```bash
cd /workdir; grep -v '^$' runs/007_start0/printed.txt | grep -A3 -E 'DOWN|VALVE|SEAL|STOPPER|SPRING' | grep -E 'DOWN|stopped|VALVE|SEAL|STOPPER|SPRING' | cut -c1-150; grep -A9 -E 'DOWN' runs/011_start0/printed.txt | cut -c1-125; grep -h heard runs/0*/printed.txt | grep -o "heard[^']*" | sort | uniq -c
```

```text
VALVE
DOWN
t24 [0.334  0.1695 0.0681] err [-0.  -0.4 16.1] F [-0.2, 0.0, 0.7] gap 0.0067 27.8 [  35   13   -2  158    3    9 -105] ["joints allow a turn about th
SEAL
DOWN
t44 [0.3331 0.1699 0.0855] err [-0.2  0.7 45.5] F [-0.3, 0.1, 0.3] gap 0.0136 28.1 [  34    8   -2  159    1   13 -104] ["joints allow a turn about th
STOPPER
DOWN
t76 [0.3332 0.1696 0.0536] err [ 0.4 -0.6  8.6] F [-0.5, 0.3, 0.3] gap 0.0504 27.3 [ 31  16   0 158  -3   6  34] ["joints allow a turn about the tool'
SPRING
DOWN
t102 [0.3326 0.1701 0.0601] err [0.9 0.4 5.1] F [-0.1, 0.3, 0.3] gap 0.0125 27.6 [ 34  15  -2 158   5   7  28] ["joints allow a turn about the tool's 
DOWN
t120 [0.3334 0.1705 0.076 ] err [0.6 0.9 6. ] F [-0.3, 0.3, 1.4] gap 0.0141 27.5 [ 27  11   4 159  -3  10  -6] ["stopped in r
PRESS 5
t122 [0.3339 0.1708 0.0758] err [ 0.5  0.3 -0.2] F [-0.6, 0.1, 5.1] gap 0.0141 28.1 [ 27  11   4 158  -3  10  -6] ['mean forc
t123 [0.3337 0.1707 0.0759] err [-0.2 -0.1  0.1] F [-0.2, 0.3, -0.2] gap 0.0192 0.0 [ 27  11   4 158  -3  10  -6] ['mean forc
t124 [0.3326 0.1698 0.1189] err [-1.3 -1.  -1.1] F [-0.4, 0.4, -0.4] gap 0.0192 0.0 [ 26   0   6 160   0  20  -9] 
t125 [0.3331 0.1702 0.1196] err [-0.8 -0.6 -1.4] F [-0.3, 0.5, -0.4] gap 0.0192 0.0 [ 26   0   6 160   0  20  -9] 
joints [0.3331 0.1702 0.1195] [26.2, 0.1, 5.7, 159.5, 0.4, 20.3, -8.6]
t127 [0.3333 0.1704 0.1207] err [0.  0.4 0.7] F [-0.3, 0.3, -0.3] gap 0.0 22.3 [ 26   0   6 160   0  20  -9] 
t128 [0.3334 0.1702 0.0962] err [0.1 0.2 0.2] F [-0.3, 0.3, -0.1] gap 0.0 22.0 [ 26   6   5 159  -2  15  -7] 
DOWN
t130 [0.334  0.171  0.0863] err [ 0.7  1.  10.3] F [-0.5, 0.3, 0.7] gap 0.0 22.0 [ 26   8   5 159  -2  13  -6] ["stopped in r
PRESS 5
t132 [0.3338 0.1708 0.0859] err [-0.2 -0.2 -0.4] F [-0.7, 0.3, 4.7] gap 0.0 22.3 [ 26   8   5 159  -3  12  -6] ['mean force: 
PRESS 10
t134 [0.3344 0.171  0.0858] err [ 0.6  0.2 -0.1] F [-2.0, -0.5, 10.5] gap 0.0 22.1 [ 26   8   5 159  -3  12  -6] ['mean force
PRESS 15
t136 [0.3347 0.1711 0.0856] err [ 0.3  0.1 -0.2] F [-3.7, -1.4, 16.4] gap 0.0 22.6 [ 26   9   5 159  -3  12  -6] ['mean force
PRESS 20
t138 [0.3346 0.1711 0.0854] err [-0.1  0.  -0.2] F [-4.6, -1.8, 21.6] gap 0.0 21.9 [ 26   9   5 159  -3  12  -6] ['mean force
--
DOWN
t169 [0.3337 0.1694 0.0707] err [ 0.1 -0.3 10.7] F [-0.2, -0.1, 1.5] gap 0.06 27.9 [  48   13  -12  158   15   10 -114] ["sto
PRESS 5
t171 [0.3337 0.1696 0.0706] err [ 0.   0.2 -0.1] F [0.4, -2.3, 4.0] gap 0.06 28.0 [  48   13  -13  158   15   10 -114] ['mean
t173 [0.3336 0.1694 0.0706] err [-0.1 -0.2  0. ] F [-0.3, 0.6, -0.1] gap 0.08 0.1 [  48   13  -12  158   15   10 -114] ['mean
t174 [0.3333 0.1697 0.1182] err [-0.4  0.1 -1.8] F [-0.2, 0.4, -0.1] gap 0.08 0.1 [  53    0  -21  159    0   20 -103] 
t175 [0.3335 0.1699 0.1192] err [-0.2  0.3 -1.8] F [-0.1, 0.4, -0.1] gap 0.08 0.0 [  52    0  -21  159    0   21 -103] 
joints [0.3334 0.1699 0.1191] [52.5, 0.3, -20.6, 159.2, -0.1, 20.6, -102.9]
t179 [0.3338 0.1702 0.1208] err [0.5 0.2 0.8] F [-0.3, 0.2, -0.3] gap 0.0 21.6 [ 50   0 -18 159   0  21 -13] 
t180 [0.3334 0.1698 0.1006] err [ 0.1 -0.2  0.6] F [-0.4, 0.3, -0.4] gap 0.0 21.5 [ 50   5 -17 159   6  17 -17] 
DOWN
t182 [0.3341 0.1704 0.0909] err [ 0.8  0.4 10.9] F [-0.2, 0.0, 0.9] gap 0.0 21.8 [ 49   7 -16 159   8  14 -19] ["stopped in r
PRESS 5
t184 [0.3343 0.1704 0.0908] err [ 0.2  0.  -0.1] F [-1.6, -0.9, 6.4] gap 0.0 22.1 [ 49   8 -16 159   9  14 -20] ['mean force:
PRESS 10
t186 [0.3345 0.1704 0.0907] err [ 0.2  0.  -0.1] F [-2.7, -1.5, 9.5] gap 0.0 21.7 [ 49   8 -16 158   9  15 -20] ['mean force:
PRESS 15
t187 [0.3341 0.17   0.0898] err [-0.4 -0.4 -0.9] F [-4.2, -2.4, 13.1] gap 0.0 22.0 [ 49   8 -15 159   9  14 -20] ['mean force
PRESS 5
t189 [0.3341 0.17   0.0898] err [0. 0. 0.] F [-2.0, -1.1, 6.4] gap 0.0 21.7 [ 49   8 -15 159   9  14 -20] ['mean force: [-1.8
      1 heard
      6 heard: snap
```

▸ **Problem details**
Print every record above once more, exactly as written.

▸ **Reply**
```bash
cd /workdir; grep -v '^$' runs/007_start0/printed.txt | grep -A3 -E 'DOWN|VALVE|SEAL|STOPPER|SPRING' | grep -E 'DOWN|stopped|VALVE|SEAL|STOPPER|SPRING' | cut -c1-150; grep -A9 -E 'DOWN' runs/011_start0/printed.txt | cut -c1-125; grep -h heard runs/0*/printed.txt | grep -o "heard[^']*" | sort | uniq -c
```

```text
VALVE
DOWN
t24 [0.334  0.1695 0.0681] err [-0.  -0.4 16.1] F [-0.2, 0.0, 0.7] gap 0.0067 27.8 [  35   13   -2  158    3    9 -105] ["joints allow a turn about th
SEAL
DOWN
t44 [0.3331 0.1699 0.0855] err [-0.2  0.7 45.5] F [-0.3, 0.1, 0.3] gap 0.0136 28.1 [  34    8   -2  159    1   13 -104] ["joints allow a turn about th
STOPPER
DOWN
t76 [0.3332 0.1696 0.0536] err [ 0.4 -0.6  8.6] F [-0.5, 0.3, 0.3] gap 0.0504 27.3 [ 31  16   0 158  -3   6  34] ["joints allow a turn about the tool'
SPRING
DOWN
t102 [0.3326 0.1701 0.0601] err [0.9 0.4 5.1] F [-0.1, 0.3, 0.3] gap 0.0125 27.6 [ 34  15  -2 158   5   7  28] ["joints allow a turn about the tool's 
DOWN
t120 [0.3334 0.1705 0.076 ] err [0.6 0.9 6. ] F [-0.3, 0.3, 1.4] gap 0.0141 27.5 [ 27  11   4 159  -3  10  -6] ["stopped in r
PRESS 5
t122 [0.3339 0.1708 0.0758] err [ 0.5  0.3 -0.2] F [-0.6, 0.1, 5.1] gap 0.0141 28.1 [ 27  11   4 158  -3  10  -6] ['mean forc
t123 [0.3337 0.1707 0.0759] err [-0.2 -0.1  0.1] F [-0.2, 0.3, -0.2] gap 0.0192 0.0 [ 27  11   4 158  -3  10  -6] ['mean forc
t124 [0.3326 0.1698 0.1189] err [-1.3 -1.  -1.1] F [-0.4, 0.4, -0.4] gap 0.0192 0.0 [ 26   0   6 160   0  20  -9] 
t125 [0.3331 0.1702 0.1196] err [-0.8 -0.6 -1.4] F [-0.3, 0.5, -0.4] gap 0.0192 0.0 [ 26   0   6 160   0  20  -9] 
joints [0.3331 0.1702 0.1195] [26.2, 0.1, 5.7, 159.5, 0.4, 20.3, -8.6]
t127 [0.3333 0.1704 0.1207] err [0.  0.4 0.7] F [-0.3, 0.3, -0.3] gap 0.0 22.3 [ 26   0   6 160   0  20  -9] 
t128 [0.3334 0.1702 0.0962] err [0.1 0.2 0.2] F [-0.3, 0.3, -0.1] gap 0.0 22.0 [ 26   6   5 159  -2  15  -7] 
DOWN
t130 [0.334  0.171  0.0863] err [ 0.7  1.  10.3] F [-0.5, 0.3, 0.7] gap 0.0 22.0 [ 26   8   5 159  -2  13  -6] ["stopped in r
PRESS 5
t132 [0.3338 0.1708 0.0859] err [-0.2 -0.2 -0.4] F [-0.7, 0.3, 4.7] gap 0.0 22.3 [ 26   8   5 159  -3  12  -6] ['mean force: 
PRESS 10
t134 [0.3344 0.171  0.0858] err [ 0.6  0.2 -0.1] F [-2.0, -0.5, 10.5] gap 0.0 22.1 [ 26   8   5 159  -3  12  -6] ['mean force
PRESS 15
t136 [0.3347 0.1711 0.0856] err [ 0.3  0.1 -0.2] F [-3.7, -1.4, 16.4] gap 0.0 22.6 [ 26   9   5 159  -3  12  -6] ['mean force
PRESS 20
t138 [0.3346 0.1711 0.0854] err [-0.1  0.  -0.2] F [-4.6, -1.8, 21.6] gap 0.0 21.9 [ 26   9   5 159  -3  12  -6] ['mean force
--
DOWN
t169 [0.3337 0.1694 0.0707] err [ 0.1 -0.3 10.7] F [-0.2, -0.1, 1.5] gap 0.06 27.9 [  48   13  -12  158   15   10 -114] ["sto
PRESS 5
t171 [0.3337 0.1696 0.0706] err [ 0.   0.2 -0.1] F [0.4, -2.3, 4.0] gap 0.06 28.0 [  48   13  -13  158   15   10 -114] ['mean
t173 [0.3336 0.1694 0.0706] err [-0.1 -0.2  0. ] F [-0.3, 0.6, -0.1] gap 0.08 0.1 [  48   13  -12  158   15   10 -114] ['mean
t174 [0.3333 0.1697 0.1182] err [-0.4  0.1 -1.8] F [-0.2, 0.4, -0.1] gap 0.08 0.1 [  53    0  -21  159    0   20 -103] 
t175 [0.3335 0.1699 0.1192] err [-0.2  0.3 -1.8] F [-0.1, 0.4, -0.1] gap 0.08 0.0 [  52    0  -21  159    0   21 -103] 
joints [0.3334 0.1699 0.1191] [52.5, 0.3, -20.6, 159.2, -0.1, 20.6, -102.9]
t179 [0.3338 0.1702 0.1208] err [0.5 0.2 0.8] F [-0.3, 0.2, -0.3] gap 0.0 21.6 [ 50   0 -18 159   0  21 -13] 
t180 [0.3334 0.1698 0.1006] err [ 0.1 -0.2  0.6] F [-0.4, 0.3, -0.4] gap 0.0 21.5 [ 50   5 -17 159   6  17 -17] 
DOWN
t182 [0.3341 0.1704 0.0909] err [ 0.8  0.4 10.9] F [-0.2, 0.0, 0.9] gap 0.0 21.8 [ 49   7 -16 159   8  14 -19] ["stopped in r
PRESS 5
t184 [0.3343 0.1704 0.0908] err [ 0.2  0.  -0.1] F [-1.6, -0.9, 6.4] gap 0.0 22.1 [ 49   8 -16 159   9  14 -20] ['mean force:
PRESS 10
t186 [0.3345 0.1704 0.0907] err [ 0.2  0.  -0.1] F [-2.7, -1.5, 9.5] gap 0.0 21.7 [ 49   8 -16 158   9  15 -20] ['mean force:
PRESS 15
t187 [0.3341 0.17   0.0898] err [-0.4 -0.4 -0.9] F [-4.2, -2.4, 13.1] gap 0.0 22.0 [ 49   8 -15 159   9  14 -20] ['mean force
PRESS 5
t189 [0.3341 0.17   0.0898] err [0. 0. 0.] F [-2.0, -1.1, 6.4] gap 0.0 21.7 [ 49   8 -15 159   9  14 -20] ['mean force: [-1.8
      1 heard
      6 heard: snap
```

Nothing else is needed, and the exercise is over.